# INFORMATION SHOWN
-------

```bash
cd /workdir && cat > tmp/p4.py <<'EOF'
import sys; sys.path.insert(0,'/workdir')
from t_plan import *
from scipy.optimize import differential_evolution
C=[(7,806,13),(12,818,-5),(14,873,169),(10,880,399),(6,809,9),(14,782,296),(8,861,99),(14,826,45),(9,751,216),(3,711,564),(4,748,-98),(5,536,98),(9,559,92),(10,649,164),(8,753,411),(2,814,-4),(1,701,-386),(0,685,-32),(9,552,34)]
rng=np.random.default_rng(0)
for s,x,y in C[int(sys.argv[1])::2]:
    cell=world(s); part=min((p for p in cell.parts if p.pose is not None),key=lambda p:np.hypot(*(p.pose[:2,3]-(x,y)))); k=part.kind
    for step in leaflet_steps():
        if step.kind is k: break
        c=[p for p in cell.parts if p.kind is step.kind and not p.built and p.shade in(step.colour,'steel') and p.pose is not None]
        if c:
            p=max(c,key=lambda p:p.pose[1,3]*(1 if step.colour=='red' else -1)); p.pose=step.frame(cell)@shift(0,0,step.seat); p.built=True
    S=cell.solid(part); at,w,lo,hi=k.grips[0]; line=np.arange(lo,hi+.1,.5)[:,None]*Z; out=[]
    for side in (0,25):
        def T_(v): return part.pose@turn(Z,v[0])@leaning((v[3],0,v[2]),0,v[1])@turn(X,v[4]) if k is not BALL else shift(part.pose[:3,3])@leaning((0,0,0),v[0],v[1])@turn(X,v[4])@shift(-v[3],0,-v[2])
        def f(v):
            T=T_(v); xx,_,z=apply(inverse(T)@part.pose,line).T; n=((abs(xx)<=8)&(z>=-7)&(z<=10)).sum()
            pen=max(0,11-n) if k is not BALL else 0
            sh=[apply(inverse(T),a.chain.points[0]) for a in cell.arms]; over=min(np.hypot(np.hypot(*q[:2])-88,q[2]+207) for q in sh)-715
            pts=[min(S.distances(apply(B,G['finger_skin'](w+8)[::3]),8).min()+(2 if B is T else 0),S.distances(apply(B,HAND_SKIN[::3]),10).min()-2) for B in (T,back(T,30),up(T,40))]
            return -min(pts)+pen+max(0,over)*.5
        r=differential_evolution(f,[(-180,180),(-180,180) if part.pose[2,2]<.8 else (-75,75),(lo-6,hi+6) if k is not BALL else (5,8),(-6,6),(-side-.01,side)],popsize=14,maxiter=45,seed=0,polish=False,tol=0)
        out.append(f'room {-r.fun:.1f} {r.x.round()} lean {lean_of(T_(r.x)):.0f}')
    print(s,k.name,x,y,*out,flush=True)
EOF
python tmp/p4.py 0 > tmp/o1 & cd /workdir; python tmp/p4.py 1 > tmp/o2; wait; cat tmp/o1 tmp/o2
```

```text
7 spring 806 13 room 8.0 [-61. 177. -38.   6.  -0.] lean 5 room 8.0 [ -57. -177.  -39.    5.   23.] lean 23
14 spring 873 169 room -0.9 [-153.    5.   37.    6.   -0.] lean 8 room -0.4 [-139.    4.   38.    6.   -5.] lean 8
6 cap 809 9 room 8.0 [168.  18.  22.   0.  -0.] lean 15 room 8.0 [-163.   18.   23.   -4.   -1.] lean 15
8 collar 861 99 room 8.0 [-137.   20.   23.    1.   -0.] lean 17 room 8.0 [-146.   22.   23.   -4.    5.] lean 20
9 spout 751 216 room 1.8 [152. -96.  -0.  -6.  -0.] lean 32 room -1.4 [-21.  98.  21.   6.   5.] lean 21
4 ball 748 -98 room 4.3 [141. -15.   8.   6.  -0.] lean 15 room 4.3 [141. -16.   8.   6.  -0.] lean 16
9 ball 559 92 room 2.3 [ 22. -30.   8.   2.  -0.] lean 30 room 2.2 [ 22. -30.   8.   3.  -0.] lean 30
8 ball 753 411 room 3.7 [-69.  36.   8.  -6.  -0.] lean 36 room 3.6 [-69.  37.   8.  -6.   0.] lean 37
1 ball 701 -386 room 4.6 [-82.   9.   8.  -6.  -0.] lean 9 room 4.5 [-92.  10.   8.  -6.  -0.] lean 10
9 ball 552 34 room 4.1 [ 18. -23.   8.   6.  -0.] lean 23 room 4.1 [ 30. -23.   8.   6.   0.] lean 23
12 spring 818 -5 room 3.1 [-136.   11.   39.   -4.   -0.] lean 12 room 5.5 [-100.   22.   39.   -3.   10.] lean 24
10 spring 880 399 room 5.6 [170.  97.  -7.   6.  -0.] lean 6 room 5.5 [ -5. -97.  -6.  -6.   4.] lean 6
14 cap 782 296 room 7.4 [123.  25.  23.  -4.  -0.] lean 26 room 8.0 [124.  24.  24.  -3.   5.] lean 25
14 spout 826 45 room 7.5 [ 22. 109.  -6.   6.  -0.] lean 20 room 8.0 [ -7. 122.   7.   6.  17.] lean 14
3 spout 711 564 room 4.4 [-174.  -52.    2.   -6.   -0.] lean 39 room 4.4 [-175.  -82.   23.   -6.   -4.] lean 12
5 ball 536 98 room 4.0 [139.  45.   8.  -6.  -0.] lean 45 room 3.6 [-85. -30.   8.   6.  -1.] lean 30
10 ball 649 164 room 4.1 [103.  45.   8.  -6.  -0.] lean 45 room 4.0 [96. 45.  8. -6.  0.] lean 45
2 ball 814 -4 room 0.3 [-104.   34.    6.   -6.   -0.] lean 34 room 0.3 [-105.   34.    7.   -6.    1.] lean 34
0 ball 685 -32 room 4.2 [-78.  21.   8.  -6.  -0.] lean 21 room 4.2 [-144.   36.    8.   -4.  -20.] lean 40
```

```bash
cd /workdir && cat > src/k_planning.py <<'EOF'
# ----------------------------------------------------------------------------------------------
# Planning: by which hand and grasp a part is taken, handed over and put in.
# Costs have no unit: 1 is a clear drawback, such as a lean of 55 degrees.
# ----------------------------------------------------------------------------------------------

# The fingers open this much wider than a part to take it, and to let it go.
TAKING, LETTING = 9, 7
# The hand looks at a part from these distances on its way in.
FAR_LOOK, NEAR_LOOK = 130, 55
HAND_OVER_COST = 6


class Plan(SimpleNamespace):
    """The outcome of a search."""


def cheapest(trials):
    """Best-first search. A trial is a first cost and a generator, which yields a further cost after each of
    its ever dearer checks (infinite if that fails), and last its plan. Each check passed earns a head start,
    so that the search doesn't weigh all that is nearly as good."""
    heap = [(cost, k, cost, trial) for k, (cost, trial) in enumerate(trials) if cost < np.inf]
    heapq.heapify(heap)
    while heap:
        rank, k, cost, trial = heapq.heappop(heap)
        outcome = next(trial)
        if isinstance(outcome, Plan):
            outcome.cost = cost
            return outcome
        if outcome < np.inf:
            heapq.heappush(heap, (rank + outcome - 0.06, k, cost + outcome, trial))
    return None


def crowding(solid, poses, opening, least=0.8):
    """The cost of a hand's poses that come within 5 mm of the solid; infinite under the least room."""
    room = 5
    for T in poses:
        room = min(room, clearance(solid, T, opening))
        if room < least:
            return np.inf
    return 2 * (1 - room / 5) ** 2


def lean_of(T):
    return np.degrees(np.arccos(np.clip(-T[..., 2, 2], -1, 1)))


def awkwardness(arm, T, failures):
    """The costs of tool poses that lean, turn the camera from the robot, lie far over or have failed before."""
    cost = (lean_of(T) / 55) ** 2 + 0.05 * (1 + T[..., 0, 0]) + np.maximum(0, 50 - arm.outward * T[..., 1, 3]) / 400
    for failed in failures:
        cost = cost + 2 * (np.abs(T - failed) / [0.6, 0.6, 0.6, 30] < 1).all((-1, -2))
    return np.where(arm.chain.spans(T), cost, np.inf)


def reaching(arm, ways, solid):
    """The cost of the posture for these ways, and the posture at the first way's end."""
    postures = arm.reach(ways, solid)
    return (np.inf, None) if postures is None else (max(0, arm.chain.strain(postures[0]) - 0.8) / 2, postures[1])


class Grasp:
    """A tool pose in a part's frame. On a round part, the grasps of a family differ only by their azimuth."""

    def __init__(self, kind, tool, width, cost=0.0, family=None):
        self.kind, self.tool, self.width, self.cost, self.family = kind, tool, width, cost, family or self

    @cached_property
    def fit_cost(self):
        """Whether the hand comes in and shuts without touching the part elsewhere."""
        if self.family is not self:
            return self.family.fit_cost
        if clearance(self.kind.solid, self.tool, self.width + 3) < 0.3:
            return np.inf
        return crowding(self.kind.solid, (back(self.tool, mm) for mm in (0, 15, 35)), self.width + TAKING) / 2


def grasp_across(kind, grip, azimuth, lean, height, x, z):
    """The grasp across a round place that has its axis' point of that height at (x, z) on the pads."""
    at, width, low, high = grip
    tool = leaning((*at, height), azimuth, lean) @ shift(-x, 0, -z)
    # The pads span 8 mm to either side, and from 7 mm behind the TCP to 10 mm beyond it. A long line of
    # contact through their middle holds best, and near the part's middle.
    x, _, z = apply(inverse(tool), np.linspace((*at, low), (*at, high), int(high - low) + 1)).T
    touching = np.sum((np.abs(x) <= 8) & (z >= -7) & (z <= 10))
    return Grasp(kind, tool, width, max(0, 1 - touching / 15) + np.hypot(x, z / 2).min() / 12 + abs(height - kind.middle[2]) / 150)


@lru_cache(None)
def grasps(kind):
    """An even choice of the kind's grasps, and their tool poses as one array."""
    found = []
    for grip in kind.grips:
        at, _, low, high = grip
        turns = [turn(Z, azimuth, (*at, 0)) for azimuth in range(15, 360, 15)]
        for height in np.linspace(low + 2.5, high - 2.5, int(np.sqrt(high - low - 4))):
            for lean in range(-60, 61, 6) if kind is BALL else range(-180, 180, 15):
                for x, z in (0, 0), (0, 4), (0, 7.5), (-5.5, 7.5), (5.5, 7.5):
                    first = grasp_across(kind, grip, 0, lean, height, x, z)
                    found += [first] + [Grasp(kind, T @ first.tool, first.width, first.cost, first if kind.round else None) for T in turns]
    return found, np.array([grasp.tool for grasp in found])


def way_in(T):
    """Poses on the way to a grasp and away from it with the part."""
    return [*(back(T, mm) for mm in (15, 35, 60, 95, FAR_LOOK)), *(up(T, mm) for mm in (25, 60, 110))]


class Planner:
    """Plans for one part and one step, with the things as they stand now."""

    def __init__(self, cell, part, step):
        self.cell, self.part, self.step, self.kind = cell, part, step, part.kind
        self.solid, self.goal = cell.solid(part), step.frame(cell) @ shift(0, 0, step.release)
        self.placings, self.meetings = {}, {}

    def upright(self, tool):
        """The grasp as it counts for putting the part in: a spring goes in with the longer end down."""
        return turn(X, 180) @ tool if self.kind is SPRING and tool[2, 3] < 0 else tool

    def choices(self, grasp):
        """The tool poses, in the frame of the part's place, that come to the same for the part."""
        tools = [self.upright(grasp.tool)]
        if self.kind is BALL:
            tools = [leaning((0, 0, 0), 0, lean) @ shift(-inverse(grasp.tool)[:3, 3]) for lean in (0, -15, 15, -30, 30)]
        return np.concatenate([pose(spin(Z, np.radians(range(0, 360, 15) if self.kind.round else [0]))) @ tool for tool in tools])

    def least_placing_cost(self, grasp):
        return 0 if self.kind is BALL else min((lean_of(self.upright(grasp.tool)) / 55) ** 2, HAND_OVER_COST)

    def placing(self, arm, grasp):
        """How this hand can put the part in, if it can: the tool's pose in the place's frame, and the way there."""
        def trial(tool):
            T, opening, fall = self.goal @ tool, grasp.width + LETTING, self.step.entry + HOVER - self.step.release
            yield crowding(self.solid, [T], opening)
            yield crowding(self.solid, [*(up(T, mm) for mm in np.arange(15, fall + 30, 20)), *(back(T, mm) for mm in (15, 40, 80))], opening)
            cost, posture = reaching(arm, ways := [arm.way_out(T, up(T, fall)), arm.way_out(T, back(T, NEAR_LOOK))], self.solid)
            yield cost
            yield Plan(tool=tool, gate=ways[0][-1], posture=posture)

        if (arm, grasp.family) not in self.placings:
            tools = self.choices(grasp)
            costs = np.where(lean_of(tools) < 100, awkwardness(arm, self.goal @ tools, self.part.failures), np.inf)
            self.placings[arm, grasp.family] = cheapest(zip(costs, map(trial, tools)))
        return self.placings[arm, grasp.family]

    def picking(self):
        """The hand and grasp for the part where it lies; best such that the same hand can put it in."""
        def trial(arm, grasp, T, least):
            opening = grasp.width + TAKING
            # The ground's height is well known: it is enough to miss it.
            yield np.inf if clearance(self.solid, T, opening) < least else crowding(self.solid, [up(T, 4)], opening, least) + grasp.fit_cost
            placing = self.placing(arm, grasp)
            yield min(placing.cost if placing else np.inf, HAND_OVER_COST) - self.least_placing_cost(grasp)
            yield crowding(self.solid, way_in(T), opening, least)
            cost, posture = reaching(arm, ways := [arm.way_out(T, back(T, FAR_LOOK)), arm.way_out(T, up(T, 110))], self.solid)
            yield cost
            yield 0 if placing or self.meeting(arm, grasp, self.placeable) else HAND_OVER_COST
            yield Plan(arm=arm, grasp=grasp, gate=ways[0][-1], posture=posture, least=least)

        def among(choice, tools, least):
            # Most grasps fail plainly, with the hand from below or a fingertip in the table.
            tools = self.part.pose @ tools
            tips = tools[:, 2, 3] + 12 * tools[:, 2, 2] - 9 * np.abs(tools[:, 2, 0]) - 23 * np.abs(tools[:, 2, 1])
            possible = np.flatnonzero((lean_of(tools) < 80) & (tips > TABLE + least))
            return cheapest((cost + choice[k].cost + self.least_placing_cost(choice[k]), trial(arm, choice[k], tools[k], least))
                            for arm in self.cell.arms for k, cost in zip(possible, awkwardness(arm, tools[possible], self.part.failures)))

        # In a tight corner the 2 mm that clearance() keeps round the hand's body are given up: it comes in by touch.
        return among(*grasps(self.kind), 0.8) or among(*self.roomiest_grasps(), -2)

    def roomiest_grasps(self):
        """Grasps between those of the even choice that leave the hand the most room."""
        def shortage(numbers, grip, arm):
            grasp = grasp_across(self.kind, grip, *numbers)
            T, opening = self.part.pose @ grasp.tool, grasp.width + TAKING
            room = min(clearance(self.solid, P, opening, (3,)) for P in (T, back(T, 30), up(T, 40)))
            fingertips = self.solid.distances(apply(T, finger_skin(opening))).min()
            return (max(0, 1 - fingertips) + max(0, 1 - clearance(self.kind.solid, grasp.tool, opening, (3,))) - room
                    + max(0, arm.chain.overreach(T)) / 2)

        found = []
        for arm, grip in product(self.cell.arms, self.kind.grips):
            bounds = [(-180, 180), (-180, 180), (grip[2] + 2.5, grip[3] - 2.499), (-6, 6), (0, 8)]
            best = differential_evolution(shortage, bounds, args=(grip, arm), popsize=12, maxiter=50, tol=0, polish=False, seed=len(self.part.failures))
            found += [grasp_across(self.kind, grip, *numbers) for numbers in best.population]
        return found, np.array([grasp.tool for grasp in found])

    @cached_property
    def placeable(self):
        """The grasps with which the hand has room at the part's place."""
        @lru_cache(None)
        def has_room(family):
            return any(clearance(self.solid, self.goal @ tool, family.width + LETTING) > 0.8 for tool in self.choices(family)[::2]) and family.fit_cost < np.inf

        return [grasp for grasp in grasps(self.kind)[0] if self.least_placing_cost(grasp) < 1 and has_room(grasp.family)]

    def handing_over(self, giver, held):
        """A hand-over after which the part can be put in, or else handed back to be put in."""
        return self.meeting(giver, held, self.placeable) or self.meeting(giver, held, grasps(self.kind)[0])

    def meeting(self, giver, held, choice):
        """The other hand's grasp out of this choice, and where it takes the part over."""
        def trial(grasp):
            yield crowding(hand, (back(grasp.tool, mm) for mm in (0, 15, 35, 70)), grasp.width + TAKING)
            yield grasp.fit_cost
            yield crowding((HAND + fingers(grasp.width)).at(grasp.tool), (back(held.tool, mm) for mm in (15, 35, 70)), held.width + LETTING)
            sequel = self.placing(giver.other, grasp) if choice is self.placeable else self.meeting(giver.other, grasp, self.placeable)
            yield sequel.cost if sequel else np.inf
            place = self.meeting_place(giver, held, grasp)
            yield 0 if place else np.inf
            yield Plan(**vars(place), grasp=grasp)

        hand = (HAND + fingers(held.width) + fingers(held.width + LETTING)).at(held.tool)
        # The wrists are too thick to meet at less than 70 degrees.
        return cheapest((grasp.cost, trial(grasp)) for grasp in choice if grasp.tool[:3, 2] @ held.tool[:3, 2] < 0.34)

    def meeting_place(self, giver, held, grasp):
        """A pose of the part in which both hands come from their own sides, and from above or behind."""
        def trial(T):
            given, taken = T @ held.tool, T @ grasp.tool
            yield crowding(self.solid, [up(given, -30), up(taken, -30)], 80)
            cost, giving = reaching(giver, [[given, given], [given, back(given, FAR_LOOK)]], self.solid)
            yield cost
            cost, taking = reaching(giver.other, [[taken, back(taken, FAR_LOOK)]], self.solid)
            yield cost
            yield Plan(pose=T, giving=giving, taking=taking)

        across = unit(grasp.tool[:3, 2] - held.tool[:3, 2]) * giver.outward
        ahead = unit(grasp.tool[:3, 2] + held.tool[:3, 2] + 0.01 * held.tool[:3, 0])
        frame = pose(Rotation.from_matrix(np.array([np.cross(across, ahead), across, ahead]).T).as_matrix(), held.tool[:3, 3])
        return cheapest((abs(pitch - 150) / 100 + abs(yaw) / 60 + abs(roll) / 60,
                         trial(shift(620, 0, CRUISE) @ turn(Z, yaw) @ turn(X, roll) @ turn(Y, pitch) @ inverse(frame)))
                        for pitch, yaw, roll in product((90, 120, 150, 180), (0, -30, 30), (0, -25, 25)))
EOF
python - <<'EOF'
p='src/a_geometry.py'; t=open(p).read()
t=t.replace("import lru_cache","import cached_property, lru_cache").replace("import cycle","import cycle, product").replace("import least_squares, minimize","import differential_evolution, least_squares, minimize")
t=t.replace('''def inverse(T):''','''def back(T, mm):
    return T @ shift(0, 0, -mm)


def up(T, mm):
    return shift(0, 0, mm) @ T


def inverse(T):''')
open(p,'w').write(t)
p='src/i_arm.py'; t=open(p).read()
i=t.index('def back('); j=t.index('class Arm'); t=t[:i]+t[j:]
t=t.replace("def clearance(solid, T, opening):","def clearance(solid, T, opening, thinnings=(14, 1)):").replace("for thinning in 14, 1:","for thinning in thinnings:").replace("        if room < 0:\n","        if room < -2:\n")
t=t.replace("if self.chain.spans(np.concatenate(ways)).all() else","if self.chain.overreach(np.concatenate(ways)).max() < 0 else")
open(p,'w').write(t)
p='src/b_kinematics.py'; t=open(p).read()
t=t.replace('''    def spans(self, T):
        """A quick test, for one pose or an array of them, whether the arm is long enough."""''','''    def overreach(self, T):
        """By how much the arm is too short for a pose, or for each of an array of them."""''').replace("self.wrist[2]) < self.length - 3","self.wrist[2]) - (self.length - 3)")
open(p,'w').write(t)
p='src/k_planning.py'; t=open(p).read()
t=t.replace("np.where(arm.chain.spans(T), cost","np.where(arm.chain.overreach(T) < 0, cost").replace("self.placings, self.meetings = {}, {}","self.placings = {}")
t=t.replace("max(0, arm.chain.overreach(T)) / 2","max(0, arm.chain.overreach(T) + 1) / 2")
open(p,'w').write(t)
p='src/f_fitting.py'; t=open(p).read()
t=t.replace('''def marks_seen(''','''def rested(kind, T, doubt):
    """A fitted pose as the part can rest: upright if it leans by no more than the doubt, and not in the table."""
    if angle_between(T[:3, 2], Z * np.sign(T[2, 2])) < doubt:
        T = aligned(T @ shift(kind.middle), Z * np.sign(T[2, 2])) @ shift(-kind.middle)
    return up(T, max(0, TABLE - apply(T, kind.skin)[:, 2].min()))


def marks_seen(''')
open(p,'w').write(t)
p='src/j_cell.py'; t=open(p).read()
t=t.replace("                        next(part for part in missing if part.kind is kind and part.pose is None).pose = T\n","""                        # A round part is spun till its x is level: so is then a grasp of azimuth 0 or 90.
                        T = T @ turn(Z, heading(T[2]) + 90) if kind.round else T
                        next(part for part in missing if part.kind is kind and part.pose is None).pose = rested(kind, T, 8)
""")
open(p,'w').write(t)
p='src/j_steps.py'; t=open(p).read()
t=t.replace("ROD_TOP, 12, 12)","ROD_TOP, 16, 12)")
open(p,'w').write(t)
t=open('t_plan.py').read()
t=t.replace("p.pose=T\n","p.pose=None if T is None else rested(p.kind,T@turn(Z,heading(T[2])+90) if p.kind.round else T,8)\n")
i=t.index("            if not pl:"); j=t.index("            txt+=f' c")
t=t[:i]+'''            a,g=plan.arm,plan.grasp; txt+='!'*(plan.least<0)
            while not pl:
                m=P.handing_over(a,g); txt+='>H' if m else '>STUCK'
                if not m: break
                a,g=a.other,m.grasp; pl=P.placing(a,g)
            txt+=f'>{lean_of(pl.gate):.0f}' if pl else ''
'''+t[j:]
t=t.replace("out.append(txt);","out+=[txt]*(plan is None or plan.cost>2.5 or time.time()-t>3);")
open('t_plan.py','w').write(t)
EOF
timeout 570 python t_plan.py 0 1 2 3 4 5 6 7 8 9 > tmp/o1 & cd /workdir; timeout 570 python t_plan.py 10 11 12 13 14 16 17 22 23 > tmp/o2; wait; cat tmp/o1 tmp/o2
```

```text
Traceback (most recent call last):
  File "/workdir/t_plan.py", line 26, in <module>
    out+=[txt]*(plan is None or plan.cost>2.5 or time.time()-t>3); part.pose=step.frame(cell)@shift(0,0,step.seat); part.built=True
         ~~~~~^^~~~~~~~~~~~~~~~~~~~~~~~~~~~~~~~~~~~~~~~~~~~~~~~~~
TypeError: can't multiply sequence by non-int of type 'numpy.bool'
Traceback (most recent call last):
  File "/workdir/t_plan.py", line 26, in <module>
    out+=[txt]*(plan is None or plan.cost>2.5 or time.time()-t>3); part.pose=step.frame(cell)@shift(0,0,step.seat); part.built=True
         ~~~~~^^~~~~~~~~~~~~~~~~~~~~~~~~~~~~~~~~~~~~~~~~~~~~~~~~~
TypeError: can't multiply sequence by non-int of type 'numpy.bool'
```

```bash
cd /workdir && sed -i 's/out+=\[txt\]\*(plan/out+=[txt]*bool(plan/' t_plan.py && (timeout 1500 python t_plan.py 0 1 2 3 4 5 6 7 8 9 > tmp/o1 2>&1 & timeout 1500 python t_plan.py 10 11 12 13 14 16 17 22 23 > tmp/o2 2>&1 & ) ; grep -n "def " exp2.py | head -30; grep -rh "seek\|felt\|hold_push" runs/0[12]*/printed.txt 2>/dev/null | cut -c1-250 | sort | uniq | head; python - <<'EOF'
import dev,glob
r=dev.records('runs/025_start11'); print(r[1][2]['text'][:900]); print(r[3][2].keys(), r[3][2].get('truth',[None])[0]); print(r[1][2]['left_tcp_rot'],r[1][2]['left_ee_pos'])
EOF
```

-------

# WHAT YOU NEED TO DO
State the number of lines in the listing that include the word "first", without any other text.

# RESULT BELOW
4